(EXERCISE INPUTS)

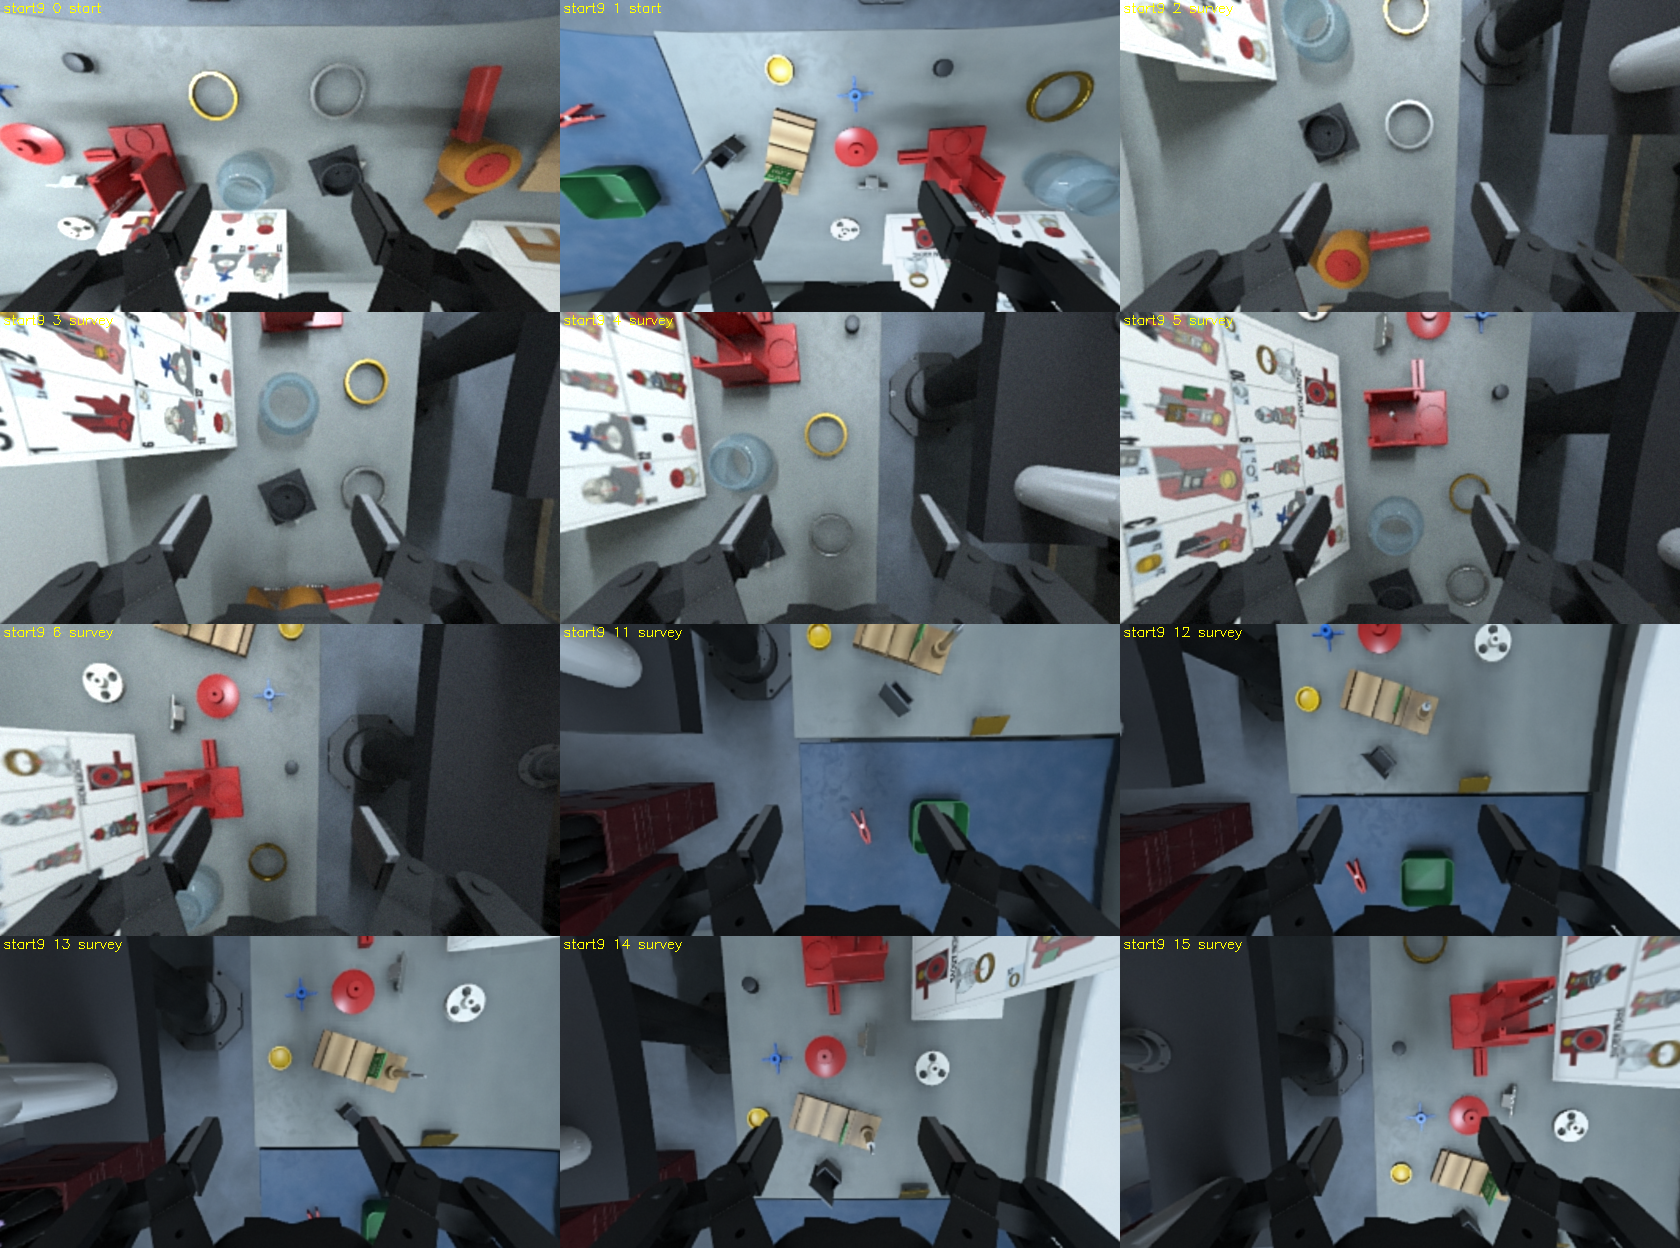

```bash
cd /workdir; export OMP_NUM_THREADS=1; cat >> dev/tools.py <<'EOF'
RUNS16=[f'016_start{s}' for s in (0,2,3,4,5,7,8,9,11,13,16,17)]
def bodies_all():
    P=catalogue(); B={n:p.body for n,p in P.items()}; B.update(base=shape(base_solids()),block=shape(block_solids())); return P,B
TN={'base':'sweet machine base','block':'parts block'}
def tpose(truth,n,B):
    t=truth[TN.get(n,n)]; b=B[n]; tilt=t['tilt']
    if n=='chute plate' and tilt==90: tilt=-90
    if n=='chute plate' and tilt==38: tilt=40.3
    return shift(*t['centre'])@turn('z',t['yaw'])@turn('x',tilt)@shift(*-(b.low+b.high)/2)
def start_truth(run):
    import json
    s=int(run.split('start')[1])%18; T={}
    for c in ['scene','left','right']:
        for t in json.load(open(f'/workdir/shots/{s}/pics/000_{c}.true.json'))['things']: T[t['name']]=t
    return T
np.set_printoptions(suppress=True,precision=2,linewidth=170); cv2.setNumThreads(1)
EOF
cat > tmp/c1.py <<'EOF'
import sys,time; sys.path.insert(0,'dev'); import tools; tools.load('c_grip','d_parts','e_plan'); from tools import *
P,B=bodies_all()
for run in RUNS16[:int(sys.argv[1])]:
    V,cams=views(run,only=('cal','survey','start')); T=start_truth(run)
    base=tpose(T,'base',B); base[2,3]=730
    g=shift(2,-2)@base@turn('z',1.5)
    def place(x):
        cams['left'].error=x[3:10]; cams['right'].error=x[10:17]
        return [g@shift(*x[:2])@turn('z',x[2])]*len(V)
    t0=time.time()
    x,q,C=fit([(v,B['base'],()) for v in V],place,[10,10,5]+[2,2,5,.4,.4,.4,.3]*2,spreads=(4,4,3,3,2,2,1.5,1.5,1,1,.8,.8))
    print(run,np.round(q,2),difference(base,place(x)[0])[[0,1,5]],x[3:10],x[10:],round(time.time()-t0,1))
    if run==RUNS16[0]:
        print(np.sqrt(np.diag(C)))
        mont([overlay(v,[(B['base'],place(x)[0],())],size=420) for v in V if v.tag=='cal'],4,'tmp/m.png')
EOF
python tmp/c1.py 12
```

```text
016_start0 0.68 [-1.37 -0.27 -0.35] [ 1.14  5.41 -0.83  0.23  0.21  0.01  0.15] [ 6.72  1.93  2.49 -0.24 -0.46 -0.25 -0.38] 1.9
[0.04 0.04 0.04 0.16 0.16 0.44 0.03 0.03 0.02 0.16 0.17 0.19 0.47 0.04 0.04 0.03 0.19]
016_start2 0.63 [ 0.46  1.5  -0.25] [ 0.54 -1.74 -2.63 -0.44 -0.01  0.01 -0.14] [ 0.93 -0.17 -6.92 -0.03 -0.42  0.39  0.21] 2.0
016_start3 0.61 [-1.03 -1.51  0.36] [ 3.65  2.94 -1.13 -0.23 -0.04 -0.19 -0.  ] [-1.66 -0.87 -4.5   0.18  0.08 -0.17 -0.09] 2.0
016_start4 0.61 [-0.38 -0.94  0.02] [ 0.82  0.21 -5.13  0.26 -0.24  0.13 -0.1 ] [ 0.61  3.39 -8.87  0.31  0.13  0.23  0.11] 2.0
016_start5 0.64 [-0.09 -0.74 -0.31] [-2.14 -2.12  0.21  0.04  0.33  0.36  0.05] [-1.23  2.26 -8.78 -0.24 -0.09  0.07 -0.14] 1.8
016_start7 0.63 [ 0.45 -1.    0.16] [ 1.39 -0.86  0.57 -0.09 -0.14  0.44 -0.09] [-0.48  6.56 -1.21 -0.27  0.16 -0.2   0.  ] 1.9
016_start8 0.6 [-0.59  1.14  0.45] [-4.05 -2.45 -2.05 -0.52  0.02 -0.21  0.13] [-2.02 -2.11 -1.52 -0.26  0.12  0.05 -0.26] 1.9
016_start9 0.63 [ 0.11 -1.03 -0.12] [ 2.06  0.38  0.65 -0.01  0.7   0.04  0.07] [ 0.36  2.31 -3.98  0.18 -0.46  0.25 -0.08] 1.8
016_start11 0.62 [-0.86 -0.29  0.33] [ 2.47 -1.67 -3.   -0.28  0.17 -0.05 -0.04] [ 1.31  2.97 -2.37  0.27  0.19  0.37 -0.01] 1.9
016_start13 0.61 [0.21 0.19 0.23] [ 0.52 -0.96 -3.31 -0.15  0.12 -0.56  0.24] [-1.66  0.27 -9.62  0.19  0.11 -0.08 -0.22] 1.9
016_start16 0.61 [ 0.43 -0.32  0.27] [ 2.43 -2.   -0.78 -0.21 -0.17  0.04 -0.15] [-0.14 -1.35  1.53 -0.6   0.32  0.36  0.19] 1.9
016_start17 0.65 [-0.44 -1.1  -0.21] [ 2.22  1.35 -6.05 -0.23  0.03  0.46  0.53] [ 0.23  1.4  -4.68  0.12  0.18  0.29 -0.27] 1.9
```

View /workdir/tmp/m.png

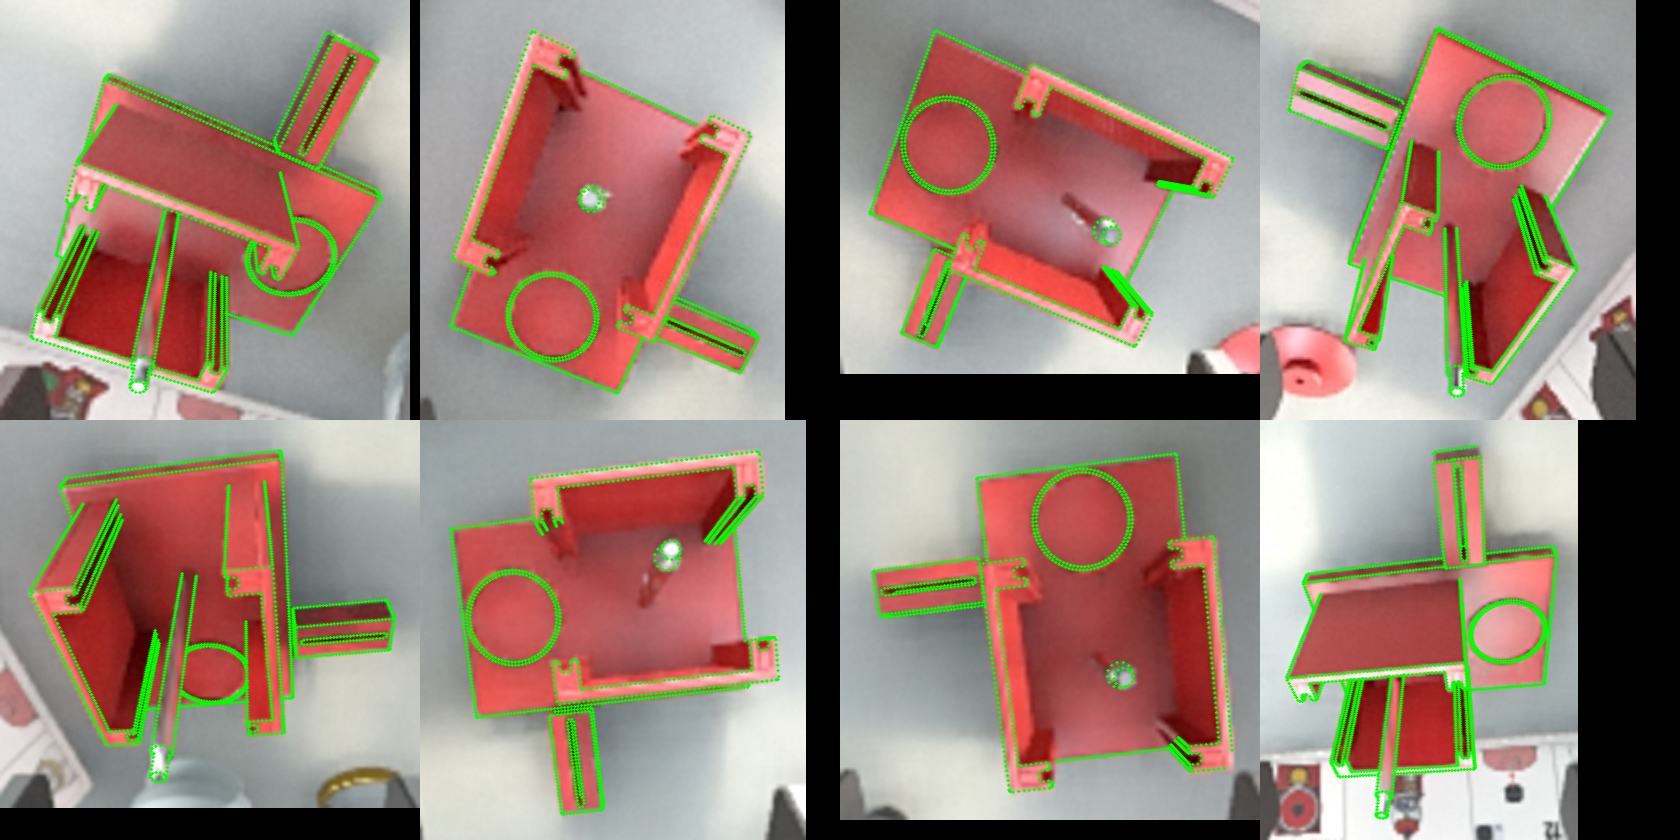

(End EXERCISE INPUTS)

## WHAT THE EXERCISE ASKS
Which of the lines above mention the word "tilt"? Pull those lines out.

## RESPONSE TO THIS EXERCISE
    t=truth[TN.get(n,n)]; b=B[n]; tilt=t['tilt']
    if n=='chute plate' and tilt==90: tilt=-90
    if n=='chute plate' and tilt==38: tilt=40.3
    return shift(*t['centre'])@turn('z',t['yaw'])@turn('x',tilt)@shift(*-(b.low+b.high)/2)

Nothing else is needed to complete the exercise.